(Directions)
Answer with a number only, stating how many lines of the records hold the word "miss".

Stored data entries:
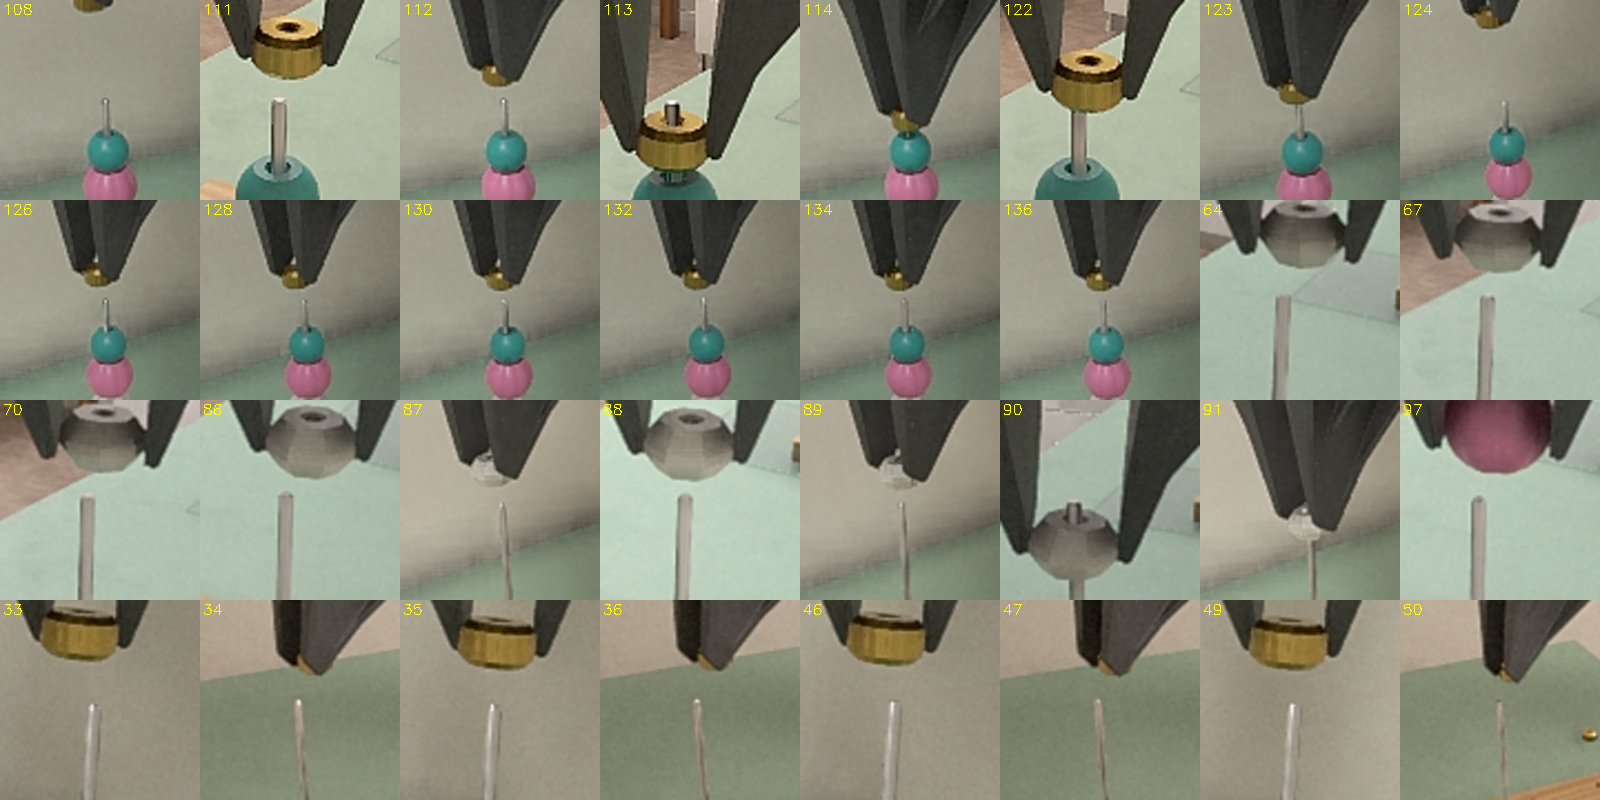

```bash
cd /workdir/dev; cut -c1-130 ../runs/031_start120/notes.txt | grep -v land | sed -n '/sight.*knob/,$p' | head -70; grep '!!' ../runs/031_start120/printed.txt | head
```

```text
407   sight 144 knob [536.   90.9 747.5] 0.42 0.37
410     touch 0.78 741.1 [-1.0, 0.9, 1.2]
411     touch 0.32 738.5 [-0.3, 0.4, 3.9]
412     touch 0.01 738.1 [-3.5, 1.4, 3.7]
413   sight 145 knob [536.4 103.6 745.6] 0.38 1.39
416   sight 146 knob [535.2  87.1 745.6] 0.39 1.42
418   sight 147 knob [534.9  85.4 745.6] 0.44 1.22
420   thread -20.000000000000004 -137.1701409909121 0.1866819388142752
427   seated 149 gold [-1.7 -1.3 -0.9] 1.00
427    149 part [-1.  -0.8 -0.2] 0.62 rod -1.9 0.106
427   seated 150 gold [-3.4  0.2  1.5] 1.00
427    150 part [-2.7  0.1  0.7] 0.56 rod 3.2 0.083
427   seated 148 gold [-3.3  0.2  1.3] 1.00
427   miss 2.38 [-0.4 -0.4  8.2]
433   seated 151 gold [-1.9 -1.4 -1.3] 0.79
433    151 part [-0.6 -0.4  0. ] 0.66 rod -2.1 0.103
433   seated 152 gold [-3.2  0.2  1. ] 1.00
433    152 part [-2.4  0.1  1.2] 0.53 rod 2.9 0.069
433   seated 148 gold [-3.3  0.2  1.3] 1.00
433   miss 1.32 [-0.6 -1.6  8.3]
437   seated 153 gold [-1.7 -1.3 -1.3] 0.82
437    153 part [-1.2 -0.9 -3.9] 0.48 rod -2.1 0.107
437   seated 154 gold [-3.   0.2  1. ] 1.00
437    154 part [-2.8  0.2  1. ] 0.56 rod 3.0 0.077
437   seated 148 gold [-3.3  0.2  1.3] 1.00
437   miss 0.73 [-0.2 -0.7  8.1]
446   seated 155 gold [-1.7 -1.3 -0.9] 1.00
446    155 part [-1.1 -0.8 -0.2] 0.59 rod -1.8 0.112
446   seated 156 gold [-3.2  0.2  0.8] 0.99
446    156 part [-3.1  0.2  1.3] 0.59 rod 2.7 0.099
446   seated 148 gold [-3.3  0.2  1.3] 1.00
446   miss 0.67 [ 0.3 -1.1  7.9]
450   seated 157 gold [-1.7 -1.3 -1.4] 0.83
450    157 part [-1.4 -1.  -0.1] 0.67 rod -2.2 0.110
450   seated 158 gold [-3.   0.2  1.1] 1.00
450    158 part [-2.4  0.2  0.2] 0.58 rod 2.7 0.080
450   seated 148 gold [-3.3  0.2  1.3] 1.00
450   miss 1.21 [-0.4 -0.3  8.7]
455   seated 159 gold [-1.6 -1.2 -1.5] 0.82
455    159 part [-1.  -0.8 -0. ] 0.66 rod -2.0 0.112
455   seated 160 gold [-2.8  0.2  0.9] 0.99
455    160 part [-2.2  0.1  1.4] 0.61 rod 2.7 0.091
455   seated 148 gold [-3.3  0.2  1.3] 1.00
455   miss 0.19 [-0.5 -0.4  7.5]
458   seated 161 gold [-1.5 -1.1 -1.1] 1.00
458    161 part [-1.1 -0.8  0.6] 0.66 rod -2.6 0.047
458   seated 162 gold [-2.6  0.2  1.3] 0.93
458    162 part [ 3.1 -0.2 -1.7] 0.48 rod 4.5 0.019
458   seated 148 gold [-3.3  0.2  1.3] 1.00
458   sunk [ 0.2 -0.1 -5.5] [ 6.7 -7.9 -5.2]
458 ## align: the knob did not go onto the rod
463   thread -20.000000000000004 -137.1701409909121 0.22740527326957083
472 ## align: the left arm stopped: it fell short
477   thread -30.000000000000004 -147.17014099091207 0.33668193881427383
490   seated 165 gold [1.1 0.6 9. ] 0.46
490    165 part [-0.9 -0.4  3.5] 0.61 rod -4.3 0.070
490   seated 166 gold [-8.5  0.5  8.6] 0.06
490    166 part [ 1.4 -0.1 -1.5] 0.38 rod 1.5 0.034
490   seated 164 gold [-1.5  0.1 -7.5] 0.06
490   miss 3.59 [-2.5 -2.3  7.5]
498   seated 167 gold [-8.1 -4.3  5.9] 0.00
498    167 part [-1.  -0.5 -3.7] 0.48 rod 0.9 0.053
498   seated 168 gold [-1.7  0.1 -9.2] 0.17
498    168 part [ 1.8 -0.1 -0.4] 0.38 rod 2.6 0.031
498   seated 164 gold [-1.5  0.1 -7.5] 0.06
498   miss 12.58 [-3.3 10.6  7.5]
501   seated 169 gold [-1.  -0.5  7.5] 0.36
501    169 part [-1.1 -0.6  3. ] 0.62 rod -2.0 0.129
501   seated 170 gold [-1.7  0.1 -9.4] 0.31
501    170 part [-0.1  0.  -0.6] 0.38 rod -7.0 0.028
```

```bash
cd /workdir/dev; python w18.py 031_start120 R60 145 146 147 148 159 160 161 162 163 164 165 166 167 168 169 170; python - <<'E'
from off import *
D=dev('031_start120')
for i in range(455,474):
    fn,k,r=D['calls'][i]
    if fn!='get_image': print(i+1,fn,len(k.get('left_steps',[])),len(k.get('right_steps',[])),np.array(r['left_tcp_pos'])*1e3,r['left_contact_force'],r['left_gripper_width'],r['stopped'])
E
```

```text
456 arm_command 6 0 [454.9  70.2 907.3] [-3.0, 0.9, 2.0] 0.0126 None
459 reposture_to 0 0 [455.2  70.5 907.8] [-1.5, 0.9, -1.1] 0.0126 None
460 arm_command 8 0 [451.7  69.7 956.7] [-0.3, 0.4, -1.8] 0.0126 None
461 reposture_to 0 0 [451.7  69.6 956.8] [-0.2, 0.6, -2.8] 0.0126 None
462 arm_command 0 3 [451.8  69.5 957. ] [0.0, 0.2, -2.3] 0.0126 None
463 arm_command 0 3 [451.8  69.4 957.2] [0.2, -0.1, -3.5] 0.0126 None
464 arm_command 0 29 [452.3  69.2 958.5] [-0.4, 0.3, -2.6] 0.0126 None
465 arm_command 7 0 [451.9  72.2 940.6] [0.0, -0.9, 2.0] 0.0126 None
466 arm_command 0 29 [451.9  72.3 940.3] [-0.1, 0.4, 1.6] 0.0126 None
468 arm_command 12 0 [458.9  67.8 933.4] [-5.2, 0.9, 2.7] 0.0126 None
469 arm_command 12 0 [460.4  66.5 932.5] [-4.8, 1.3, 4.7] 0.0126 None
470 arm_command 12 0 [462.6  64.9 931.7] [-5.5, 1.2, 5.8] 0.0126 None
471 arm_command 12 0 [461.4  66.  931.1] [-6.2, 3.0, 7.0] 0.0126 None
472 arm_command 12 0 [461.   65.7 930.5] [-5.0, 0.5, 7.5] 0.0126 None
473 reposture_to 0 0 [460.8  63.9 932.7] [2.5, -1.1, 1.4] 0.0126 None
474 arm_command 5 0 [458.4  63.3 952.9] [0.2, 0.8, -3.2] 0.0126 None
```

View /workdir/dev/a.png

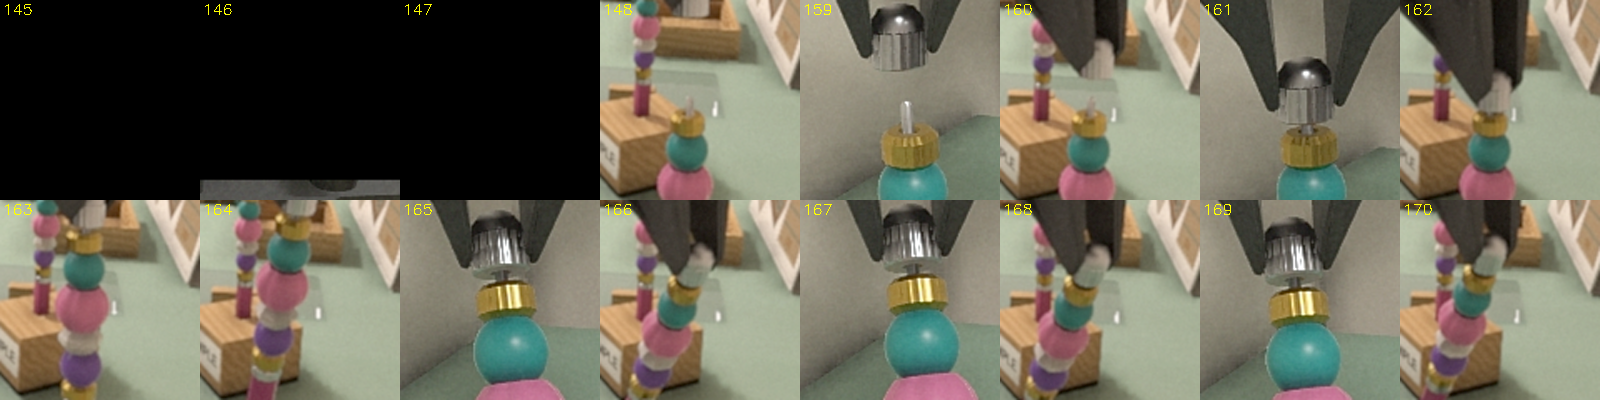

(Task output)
8